The high density of the vines (more than 5000 plants per hectare), the selection of the best clones, the most suitable rootstocks and the care with which we follow the vines, from the dry pruning to the harvest which is completely carried out by hand, allow us to obtain grapes of great concentration and balance. The variability of alchemy between exposure and composition of our soils allows us to draw on all of the varietal nuances, from the fresh and flowery notes to those richer in tannin and structure.
In the cellar:
The berries are taken to the cellar after being picked and are placed in stainless steel vats at a controlled temperature to ferment. The vinification process includes various delestage and pumping over procedures. The aim is the complete extraction of the noble compounds from the pomace. Then follows a period (which varies according to the vintage) of post-fermentation maceration to complete the sensory characteristics.

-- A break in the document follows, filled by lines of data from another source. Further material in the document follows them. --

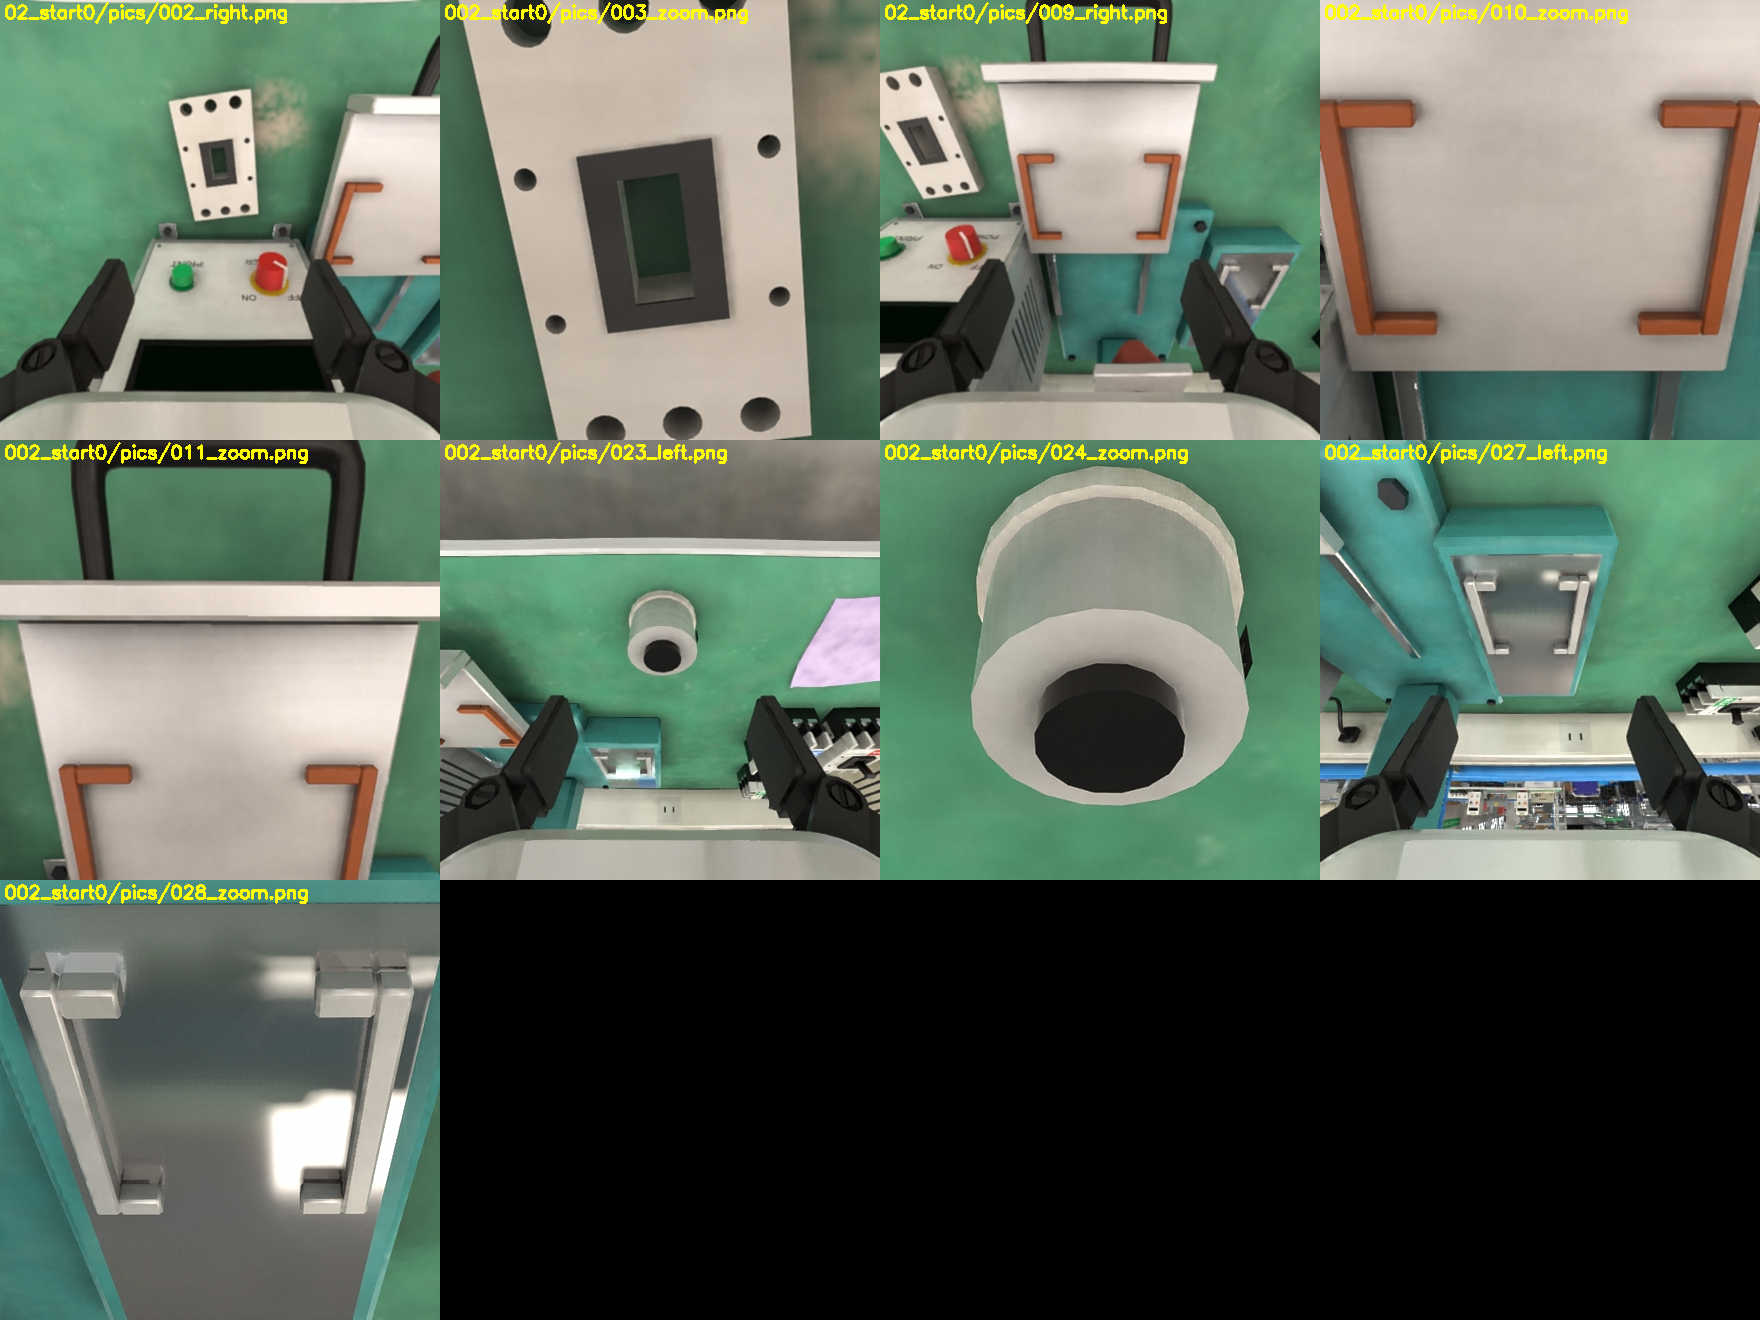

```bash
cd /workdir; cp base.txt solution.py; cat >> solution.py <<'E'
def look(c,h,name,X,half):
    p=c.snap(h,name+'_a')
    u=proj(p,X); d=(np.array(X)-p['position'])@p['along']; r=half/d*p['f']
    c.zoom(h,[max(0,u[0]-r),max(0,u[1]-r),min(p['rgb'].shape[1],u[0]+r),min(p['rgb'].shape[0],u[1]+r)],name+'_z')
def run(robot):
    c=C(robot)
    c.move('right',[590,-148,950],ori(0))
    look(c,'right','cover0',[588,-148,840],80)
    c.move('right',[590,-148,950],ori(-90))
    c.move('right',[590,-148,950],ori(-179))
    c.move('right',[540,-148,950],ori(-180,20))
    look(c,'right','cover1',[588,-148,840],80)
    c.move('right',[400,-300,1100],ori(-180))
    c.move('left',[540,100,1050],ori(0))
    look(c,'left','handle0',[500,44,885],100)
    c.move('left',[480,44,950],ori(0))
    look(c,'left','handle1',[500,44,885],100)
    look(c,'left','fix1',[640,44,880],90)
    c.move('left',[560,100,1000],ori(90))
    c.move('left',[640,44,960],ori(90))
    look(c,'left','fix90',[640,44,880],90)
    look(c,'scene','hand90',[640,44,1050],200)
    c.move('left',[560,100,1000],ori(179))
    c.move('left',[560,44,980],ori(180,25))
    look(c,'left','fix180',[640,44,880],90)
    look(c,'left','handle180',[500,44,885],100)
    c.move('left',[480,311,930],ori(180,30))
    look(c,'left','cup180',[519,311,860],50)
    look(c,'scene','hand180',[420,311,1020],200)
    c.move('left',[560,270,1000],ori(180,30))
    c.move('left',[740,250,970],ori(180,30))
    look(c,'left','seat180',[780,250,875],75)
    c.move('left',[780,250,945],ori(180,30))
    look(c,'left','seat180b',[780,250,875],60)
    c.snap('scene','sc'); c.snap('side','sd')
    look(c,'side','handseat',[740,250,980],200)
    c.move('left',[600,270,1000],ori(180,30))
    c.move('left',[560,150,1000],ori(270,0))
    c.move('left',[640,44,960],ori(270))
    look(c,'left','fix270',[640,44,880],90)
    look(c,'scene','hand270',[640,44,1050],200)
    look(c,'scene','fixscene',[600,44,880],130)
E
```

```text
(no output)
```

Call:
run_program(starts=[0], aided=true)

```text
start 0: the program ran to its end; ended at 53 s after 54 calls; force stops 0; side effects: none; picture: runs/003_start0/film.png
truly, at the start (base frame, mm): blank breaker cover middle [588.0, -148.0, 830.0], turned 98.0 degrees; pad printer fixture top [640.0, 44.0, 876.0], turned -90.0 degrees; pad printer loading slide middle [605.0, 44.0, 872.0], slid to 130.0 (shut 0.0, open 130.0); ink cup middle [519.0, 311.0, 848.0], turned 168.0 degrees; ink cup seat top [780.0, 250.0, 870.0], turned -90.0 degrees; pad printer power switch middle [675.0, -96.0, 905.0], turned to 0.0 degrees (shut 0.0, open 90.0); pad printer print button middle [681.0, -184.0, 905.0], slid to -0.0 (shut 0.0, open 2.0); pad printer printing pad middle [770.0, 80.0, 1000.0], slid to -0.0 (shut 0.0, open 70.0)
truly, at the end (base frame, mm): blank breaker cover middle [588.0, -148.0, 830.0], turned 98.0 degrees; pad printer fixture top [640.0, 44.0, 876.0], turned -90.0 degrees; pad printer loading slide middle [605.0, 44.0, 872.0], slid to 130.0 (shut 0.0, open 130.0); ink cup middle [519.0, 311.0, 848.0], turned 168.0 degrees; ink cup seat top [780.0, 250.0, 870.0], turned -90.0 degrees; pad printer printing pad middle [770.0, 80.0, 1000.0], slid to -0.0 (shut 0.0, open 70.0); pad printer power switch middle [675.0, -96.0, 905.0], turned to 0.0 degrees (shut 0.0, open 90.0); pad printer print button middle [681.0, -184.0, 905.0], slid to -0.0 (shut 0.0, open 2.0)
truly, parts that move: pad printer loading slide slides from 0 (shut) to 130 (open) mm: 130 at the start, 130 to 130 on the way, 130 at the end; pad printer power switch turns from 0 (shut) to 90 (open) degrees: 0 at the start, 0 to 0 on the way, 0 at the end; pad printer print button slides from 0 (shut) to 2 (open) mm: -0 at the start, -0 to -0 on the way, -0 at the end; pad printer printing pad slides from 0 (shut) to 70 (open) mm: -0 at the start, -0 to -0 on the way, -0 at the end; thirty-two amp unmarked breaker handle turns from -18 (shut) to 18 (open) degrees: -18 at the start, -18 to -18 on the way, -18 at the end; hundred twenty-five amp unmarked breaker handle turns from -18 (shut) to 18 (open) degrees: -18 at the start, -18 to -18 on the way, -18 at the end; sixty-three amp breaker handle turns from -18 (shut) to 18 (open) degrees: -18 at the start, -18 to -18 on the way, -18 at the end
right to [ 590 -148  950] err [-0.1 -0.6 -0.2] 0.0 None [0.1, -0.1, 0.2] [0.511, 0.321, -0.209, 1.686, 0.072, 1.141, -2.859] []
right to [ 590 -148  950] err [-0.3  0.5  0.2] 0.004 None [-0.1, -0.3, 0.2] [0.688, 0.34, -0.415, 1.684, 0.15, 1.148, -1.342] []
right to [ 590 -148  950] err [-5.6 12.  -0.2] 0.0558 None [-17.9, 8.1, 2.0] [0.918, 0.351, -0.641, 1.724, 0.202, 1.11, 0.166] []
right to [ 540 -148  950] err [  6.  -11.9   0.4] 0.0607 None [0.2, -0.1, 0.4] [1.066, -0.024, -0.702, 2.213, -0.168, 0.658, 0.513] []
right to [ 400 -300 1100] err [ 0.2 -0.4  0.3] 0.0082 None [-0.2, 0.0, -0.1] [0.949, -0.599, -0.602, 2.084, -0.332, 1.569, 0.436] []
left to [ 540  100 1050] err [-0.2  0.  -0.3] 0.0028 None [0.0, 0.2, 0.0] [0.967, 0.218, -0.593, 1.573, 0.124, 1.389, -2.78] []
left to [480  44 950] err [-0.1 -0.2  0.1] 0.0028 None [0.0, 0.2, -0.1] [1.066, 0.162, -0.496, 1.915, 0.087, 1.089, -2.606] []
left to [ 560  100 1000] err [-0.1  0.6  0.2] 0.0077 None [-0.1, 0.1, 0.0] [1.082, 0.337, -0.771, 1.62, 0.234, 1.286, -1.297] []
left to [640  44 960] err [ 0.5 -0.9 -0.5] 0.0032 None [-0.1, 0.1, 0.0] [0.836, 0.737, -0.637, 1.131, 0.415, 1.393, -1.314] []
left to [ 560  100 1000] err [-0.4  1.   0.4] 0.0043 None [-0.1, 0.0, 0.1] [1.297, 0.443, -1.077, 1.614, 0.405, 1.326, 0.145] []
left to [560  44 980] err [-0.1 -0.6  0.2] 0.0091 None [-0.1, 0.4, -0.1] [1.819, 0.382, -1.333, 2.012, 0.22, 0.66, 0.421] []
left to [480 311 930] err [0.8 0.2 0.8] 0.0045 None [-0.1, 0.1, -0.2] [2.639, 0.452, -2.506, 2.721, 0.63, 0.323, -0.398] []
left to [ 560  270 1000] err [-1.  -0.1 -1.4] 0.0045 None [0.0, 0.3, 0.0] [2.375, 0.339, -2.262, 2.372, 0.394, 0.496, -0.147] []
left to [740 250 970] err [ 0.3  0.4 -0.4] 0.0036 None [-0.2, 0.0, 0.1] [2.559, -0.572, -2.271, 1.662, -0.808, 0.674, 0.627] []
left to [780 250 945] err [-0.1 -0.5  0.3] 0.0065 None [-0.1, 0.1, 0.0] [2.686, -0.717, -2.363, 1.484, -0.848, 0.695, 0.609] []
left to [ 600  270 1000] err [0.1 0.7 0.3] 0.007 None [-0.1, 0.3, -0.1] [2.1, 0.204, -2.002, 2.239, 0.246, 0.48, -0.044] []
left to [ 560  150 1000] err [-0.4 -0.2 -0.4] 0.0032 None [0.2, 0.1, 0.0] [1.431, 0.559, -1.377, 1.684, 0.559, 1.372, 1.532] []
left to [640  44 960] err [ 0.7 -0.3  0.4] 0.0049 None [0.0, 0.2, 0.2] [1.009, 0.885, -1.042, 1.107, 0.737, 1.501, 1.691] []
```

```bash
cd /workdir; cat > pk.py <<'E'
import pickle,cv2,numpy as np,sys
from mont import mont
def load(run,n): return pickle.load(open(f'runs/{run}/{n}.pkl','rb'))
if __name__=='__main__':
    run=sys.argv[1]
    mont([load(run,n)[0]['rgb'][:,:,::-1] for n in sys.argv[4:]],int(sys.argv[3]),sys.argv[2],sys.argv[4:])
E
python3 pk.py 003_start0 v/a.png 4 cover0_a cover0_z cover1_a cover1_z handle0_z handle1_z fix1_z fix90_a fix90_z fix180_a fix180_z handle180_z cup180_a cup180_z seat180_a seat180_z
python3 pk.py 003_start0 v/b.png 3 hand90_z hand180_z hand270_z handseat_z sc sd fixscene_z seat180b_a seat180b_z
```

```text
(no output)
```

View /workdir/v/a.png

Following this the wine completely undergoes malolactic fermentation in steel.
The wine:
This Sangiovese is an aromatic and intense red capable of combining a rich tannic structure with a fresh elegant drink and here the more flowery parcels and those rich in primary aromas blend to make the wine versatile and extremely enjoyable.
Technical data:
Grapes: 90% Sangiovese, 10% Merlot.
Elevation of vineyards: between 150m and 350m above sea level.
Terrain: calcareous clay.
Trimming method: spur cordon.
Vine density: over 5000 per hectare.
Production per hectare: 70qt.
Wine yield: 65%.
Harvesting time: Merlot at the end of August, Sangiovese from mid-September to the beginning of October.
Alcoholic fermentation: In steel for 10-15 days.
Malolactic fermentation: carried out entirely in steel.
Ageing: 10 months in steel and a further 6 months in bottles.